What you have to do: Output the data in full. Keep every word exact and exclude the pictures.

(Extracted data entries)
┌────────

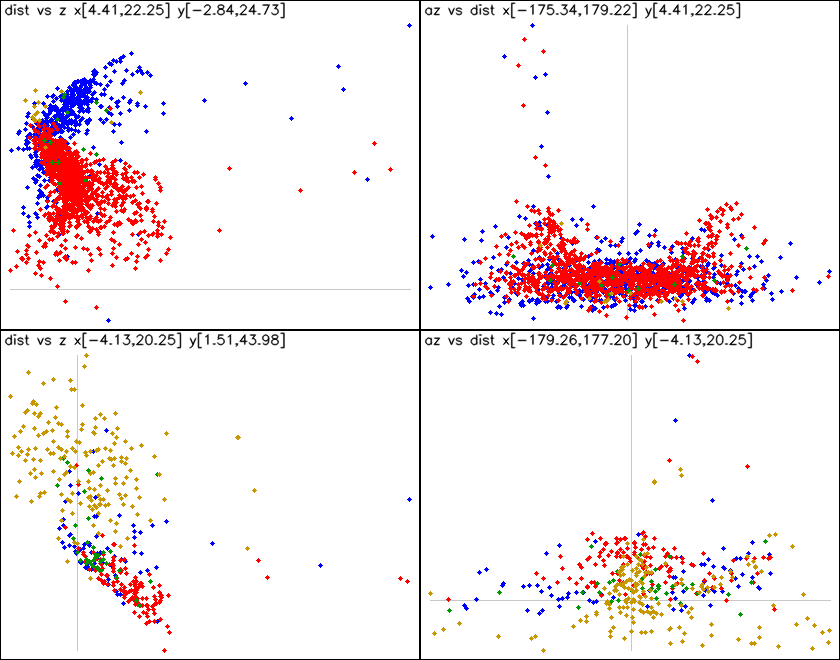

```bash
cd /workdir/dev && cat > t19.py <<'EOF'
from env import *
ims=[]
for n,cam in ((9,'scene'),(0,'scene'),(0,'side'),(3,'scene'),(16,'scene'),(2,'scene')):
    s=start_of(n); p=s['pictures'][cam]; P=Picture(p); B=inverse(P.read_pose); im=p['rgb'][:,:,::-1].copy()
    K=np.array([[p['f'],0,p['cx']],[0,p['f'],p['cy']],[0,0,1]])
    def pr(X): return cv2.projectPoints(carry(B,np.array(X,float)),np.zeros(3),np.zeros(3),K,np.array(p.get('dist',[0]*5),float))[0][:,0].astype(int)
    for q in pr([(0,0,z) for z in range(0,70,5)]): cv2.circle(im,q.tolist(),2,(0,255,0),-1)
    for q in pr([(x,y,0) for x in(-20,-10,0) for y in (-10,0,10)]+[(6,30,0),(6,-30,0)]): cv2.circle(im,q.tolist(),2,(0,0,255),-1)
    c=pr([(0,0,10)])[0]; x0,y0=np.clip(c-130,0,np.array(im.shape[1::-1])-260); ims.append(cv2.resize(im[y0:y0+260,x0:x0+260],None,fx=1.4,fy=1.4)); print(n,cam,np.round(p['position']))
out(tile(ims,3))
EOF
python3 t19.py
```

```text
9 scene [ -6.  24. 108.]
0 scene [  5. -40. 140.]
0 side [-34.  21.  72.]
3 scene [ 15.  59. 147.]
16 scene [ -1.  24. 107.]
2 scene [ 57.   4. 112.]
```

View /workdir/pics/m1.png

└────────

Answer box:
```bash
cd /workdir/dev && cat > t19.py <<'EOF'
from env import *
ims=[]
for n,cam in ((9,'scene'),(0,'scene'),(0,'side'),(3,'scene'),(16,'scene'),(2,'scene')):
    s=start_of(n); p=s['pictures'][cam]; P=Picture(p); B=inverse(P.read_pose); im=p['rgb'][:,:,::-1].copy()
    K=np.array([[p['f'],0,p['cx']],[0,p['f'],p['cy']],[0,0,1]])
    def pr(X): return cv2.projectPoints(carry(B,np.array(X,float)),np.zeros(3),np.zeros(3),K,np.array(p.get('dist',[0]*5),float))[0][:,0].astype(int)
    for q in pr([(0,0,z) for z in range(0,70,5)]): cv2.circle(im,q.tolist(),2,(0,255,0),-1)
    for q in pr([(x,y,0) for x in(-20,-10,0) for y in (-10,0,10)]+[(6,30,0),(6,-30,0)]): cv2.circle(im,q.tolist(),2,(0,0,255),-1)
    c=pr([(0,0,10)])[0]; x0,y0=np.clip(c-130,0,np.array(im.shape[1::-1])-260); ims.append(cv2.resize(im[y0:y0+260,x0:x0+260],None,fx=1.4,fy=1.4)); print(n,cam,np.round(p['position']))
out(tile(ims,3))
EOF
python3 t19.py
```

```text
9 scene [ -6.  24. 108.]
0 scene [  5. -40. 140.]
0 side [-34.  21.  72.]
3 scene [ 15.  59. 147.]
16 scene [ -1.  24. 107.]
2 scene [ 57.   4. 112.]
```

View /workdir/pics/m1.png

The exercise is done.